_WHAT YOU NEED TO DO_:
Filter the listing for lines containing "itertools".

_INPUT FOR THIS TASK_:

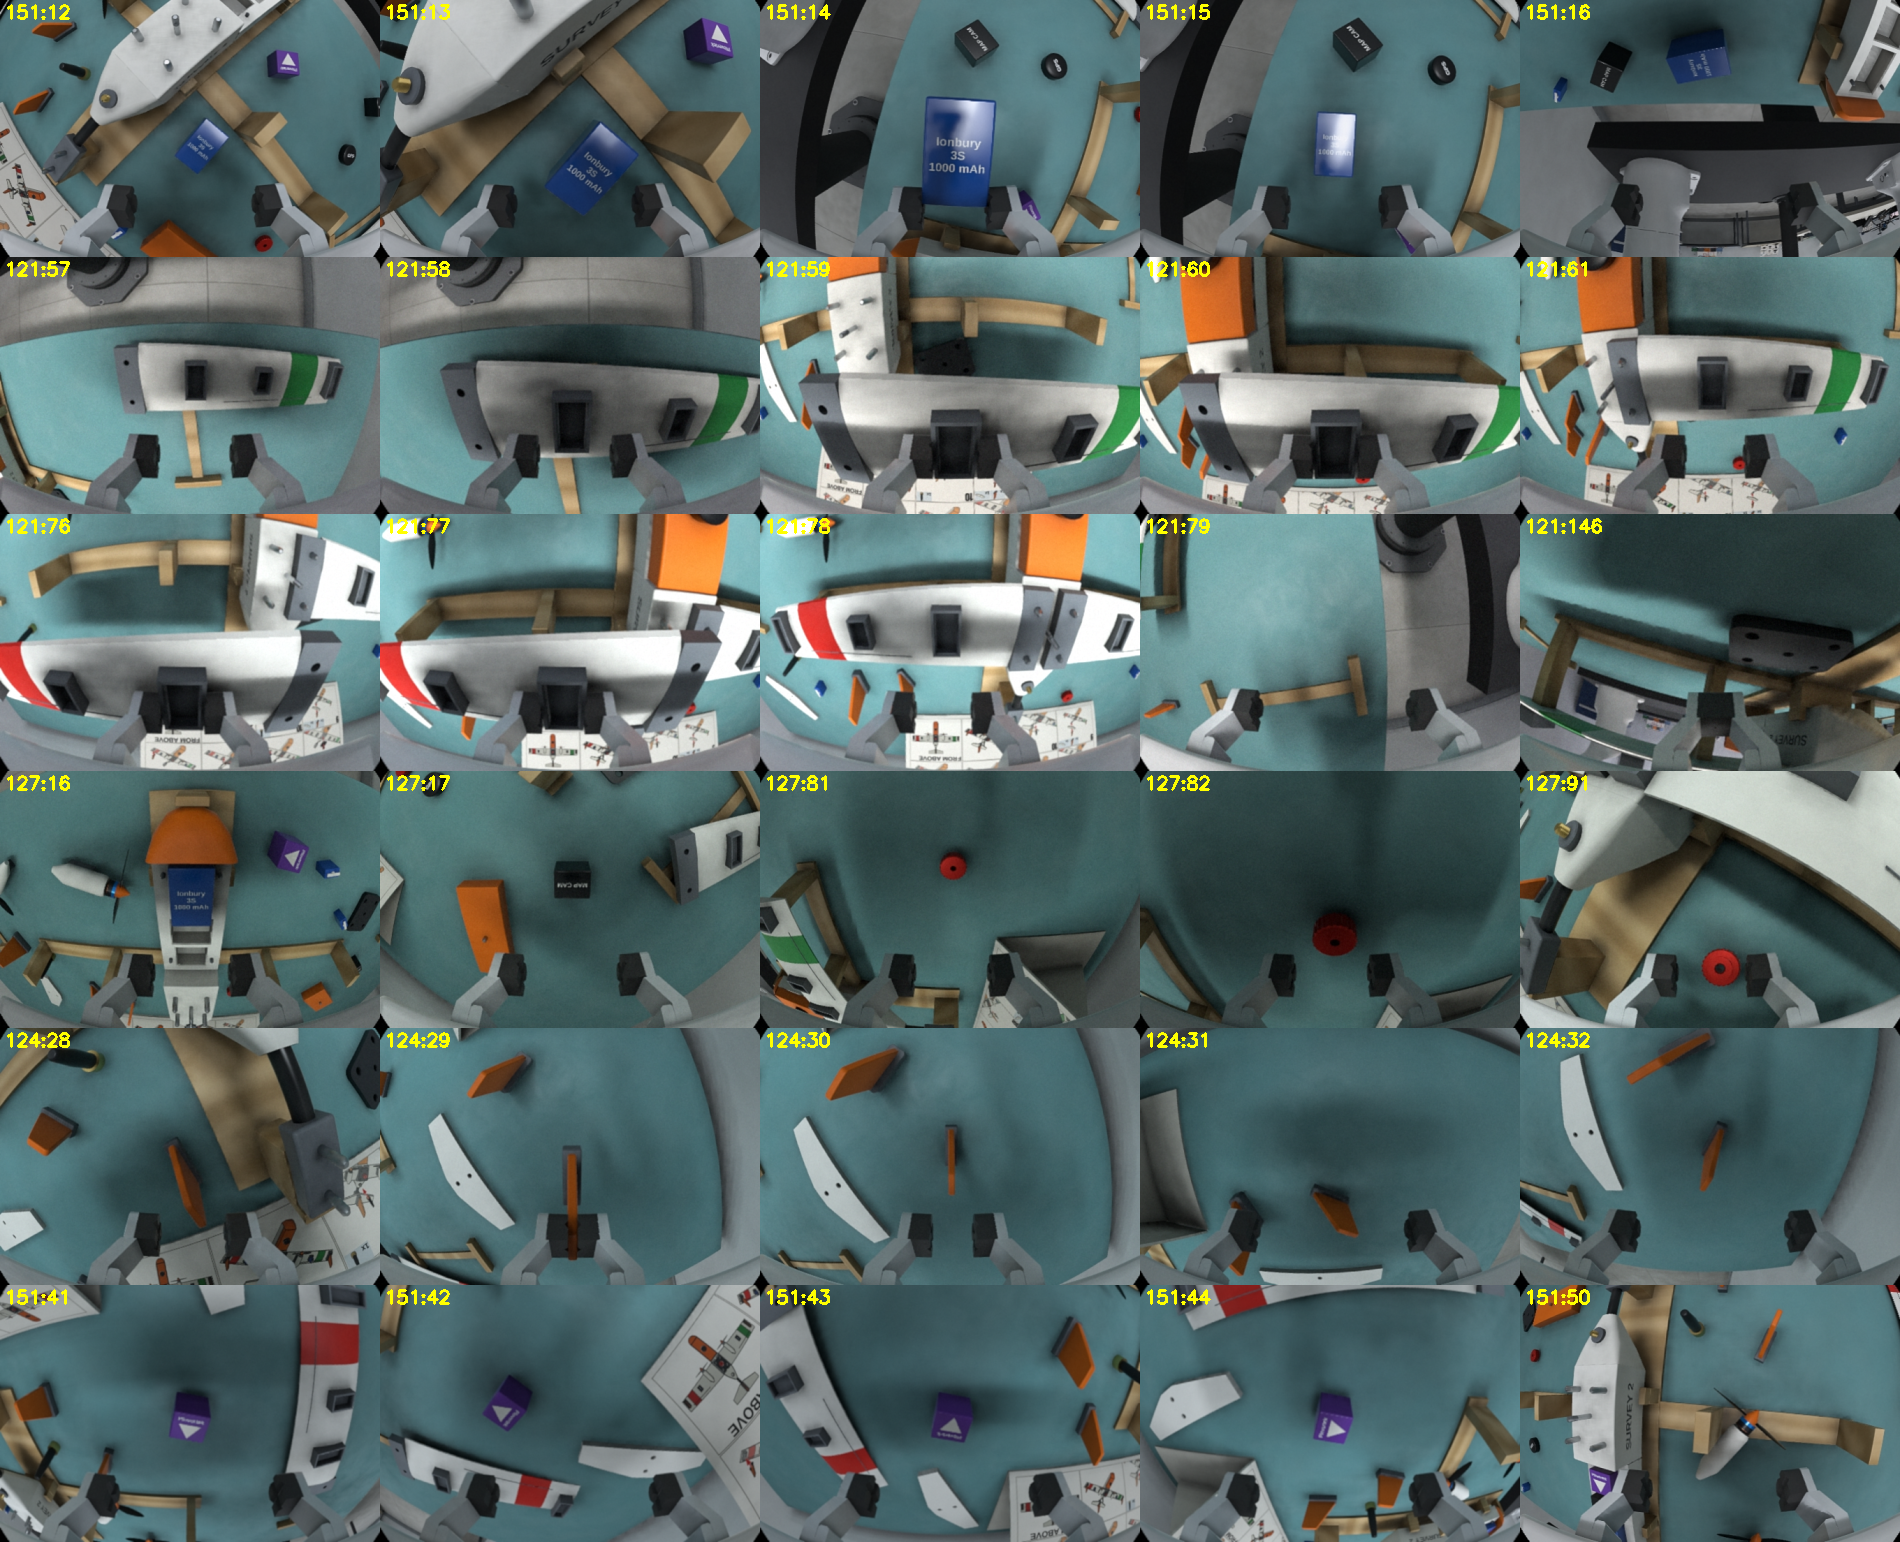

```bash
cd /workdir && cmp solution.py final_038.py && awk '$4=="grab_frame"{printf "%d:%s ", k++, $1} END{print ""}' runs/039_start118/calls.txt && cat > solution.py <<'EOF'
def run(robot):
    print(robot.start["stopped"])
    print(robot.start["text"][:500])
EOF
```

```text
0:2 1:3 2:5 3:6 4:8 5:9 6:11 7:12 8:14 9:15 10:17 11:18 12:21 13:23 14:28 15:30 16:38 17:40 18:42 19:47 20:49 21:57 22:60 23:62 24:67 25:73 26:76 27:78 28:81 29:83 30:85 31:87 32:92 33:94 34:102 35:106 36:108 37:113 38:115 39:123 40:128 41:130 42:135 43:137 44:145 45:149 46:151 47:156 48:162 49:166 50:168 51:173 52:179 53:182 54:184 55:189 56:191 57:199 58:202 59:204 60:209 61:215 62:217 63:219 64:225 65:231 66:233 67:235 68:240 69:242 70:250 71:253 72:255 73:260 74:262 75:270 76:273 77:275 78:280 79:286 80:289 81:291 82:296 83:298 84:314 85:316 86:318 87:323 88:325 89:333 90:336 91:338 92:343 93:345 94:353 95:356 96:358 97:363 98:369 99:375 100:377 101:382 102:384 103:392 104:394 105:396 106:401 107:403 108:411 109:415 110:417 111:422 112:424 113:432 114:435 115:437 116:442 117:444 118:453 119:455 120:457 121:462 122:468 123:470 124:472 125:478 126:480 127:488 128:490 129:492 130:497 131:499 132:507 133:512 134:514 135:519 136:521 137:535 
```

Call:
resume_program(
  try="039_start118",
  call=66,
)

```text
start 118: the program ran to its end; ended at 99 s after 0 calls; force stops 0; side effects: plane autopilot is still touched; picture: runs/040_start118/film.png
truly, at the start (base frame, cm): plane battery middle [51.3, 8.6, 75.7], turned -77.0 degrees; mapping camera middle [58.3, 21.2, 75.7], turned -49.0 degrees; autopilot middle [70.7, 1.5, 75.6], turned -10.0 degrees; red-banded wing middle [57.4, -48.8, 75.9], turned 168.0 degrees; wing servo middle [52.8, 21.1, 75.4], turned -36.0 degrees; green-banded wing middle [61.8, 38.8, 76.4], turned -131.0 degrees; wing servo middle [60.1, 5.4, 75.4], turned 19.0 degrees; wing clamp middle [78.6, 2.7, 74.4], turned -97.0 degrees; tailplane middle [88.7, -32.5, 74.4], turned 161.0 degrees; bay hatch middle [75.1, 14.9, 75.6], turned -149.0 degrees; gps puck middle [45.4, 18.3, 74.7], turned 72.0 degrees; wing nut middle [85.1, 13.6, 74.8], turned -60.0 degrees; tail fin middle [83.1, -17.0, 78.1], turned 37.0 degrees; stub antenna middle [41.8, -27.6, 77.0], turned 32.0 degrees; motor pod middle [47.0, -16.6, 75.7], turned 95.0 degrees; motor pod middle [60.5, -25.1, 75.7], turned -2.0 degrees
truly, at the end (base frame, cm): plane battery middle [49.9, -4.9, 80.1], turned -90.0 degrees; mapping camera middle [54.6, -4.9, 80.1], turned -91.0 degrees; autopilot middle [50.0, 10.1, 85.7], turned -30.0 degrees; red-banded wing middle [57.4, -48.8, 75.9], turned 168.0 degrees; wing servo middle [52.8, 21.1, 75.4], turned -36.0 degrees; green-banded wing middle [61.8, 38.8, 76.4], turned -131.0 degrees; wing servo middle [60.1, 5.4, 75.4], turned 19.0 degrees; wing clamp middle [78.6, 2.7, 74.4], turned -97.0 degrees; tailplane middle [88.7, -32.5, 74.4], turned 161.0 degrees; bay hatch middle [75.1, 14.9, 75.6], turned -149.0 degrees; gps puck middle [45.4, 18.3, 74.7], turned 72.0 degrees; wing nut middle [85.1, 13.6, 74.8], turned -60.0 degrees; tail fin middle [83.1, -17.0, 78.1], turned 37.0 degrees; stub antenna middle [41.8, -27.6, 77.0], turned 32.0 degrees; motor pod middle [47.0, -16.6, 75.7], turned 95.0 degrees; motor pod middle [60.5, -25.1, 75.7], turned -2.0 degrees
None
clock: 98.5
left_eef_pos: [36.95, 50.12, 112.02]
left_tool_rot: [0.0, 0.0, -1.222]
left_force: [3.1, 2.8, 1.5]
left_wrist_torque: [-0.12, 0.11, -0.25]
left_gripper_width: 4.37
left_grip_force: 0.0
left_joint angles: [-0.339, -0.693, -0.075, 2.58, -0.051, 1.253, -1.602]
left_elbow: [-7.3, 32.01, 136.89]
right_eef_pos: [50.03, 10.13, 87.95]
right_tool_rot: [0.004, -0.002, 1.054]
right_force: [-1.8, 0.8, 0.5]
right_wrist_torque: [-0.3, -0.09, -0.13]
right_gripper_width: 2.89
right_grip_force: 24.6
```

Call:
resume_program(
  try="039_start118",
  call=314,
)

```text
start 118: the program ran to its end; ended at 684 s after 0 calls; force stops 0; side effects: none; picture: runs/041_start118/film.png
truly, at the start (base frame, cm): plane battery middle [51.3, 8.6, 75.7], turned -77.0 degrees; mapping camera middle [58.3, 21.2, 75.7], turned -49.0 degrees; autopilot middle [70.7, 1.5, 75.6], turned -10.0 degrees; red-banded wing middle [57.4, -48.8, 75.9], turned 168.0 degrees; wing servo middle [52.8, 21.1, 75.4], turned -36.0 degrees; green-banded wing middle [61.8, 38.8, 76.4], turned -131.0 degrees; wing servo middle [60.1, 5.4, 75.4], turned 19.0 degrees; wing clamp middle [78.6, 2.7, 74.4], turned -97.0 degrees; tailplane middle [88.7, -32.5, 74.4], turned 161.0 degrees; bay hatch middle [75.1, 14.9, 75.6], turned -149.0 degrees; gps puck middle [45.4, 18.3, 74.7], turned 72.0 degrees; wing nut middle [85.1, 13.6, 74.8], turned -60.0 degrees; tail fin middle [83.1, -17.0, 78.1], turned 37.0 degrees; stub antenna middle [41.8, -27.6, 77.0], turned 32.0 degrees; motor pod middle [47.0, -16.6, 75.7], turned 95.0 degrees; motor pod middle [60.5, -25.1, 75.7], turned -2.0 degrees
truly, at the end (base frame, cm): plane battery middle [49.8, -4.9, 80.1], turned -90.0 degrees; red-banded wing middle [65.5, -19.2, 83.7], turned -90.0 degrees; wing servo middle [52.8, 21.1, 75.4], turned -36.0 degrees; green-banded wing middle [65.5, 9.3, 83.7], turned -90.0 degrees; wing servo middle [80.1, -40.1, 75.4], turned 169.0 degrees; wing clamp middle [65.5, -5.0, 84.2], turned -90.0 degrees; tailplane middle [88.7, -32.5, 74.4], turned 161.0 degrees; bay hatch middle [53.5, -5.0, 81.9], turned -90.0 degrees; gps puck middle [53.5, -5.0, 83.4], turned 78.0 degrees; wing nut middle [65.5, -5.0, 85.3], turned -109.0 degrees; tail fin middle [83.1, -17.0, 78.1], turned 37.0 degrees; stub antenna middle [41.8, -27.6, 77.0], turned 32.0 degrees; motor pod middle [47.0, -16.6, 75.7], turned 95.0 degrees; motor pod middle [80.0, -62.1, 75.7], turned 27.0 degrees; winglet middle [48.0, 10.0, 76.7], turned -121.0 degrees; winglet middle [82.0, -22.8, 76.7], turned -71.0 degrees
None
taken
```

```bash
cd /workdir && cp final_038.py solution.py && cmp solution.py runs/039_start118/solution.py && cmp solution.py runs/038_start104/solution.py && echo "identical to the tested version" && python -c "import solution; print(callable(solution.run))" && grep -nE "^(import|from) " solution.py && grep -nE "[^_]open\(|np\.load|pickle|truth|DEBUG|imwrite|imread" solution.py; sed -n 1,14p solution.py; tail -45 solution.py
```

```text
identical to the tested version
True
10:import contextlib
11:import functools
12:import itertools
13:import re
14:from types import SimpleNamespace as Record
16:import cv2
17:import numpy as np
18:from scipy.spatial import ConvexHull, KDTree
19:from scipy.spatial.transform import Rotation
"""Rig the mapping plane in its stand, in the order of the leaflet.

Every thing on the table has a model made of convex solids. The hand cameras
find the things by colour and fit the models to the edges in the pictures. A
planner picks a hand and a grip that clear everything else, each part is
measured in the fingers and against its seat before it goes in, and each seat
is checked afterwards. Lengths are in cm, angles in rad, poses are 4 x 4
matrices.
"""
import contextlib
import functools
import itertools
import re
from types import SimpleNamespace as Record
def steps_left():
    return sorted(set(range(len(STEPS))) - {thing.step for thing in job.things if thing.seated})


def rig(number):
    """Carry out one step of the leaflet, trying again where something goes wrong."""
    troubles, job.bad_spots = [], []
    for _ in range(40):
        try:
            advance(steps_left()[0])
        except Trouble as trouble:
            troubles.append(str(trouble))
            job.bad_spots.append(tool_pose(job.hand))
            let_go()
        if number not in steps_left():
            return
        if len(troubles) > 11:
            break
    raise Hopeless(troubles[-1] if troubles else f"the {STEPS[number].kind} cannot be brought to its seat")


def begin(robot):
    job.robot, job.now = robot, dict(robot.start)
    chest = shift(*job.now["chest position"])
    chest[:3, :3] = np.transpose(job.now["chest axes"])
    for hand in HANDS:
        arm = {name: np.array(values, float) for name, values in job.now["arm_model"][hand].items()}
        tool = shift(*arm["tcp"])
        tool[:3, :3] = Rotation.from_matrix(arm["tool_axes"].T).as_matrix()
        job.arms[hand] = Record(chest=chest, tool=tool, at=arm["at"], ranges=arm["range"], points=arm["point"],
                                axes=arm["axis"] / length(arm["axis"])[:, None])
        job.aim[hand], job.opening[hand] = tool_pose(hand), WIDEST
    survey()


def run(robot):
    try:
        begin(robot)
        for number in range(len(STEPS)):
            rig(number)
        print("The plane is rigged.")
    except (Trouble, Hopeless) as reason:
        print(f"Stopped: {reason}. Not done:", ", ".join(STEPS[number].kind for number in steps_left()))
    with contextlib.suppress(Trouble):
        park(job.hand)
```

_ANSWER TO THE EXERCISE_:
12:import itertools
import itertools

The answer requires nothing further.